У Айвана было меньше сомнений, чем у Дорис, относительно судьбы «Обратной стороны ненависти». Но на протяжении всего производственного цикла его отвлекали дела, связанные с резким падением цен на недвижимость в округе Риверсайд, и поэтому он не мог полностью посвятить себя своей обычной рутине: переписыванию сценариев, изменениям в актерском составе, не мог разгребать все, что с самыми лучшими намерениями делал Джон.

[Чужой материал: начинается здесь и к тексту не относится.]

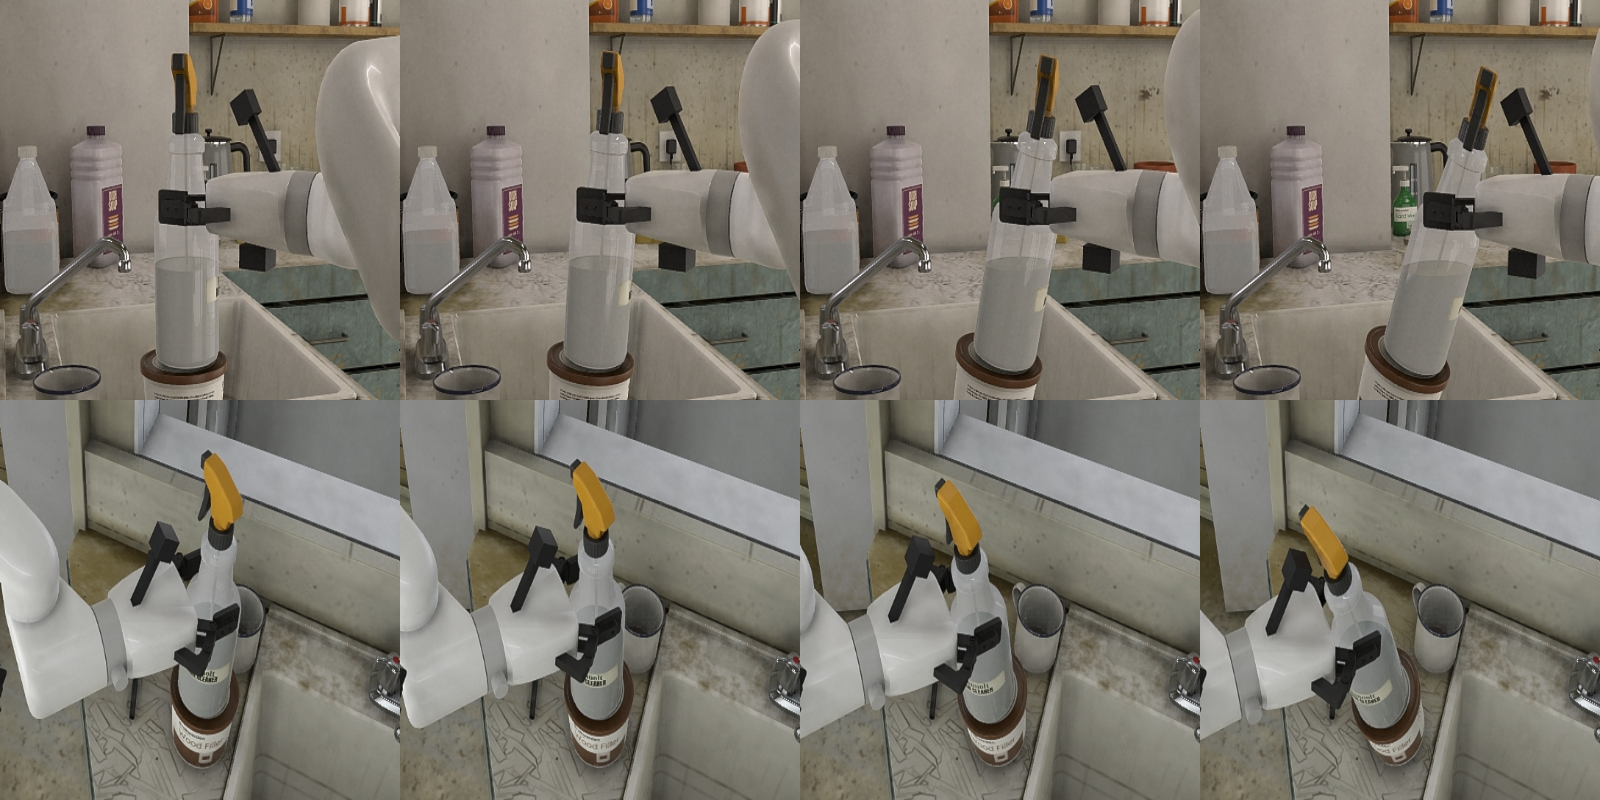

Режиссер и исполнительница главной роли выяснили, что спят с одной и той же девушкой – автором сценария, и отказались слушать друг друга. У исполнителя главной роли за две недели до съемок была выявлена положительная реакция на ВИЧ. Тучи продолжали сгущаться.
После крайне мрачного пробного просмотра Мелоди сказала Джону:
– Джон, я знаю, что ты хотел сделать хороший фильм, но если уж доводить дело до конца, то пойди купи банку клея, намажь одну сторону негатива и продай все хозяйство как моток упаковочной ленты.
– Мел!
– Джон, не будь кретином. Это дерьмо. Сожги его.
– Но в нем столько нежности… он такой…
– Пожалуйста. Даже на видео его не отдавай. Даже не дублируй его на урду. Сожги его.
Вскоре после этого умер Ангус, и Дорис совсем расклеилась. Они уже несколько десятилетий не были любовниками, но Ангус был для Дорис хорошим другом. Дорис погрузилась в себя. Айван унаследовал имущество, и Дорис осталась в доме.
Джон проигнорировал здравый совет Мелоди, и «Обратная сторона ненависти» вышла в прокат. Средства массовой информации яростно накинулись на фильм, как стая стервятников, которые дождались падения гиганта. Фильм опочил вскоре после премьеры. Среди киношников пошли неизбежные слухи о том, что золотые деньки «Экватор Пикчерз» позади. Одни сочли этот фильм младенческой отрыжкой, другие – предсмертным хрипом. Джону с Айваном не удалось получить даже отдаленно доброжелательного отзыва. Спасти ситуацию не представлялось возможным.
Все взоры были прикованы к следующему фильму, который назвали «Дикая земля», исторической саге, действие которой происходило в начале двадцатого века в Вайоминге. Сценарий представлял собой переложение романа-бестселлера, написанного дважды удостоенным «Оскара» киносценаристом. В картине участвовали шесть самых востребованных звезд киномира, которые все отлично ладили с режиссером – обладателем Золотой каннской ветви. Потратили кучу денег, когда же фильм выпустили на экраны, он… не произвел ни малейшего эффекта. Ему не досталось даже тех язвительно-ядовитых отзывов, что выпали на долю «Обратной стороны ненависти». Фильм попросту растворился, словно бы его и не было – рана куда более глубокая, чем та, что нанесли все выпущенные в сторону «Ненависти» стрелы.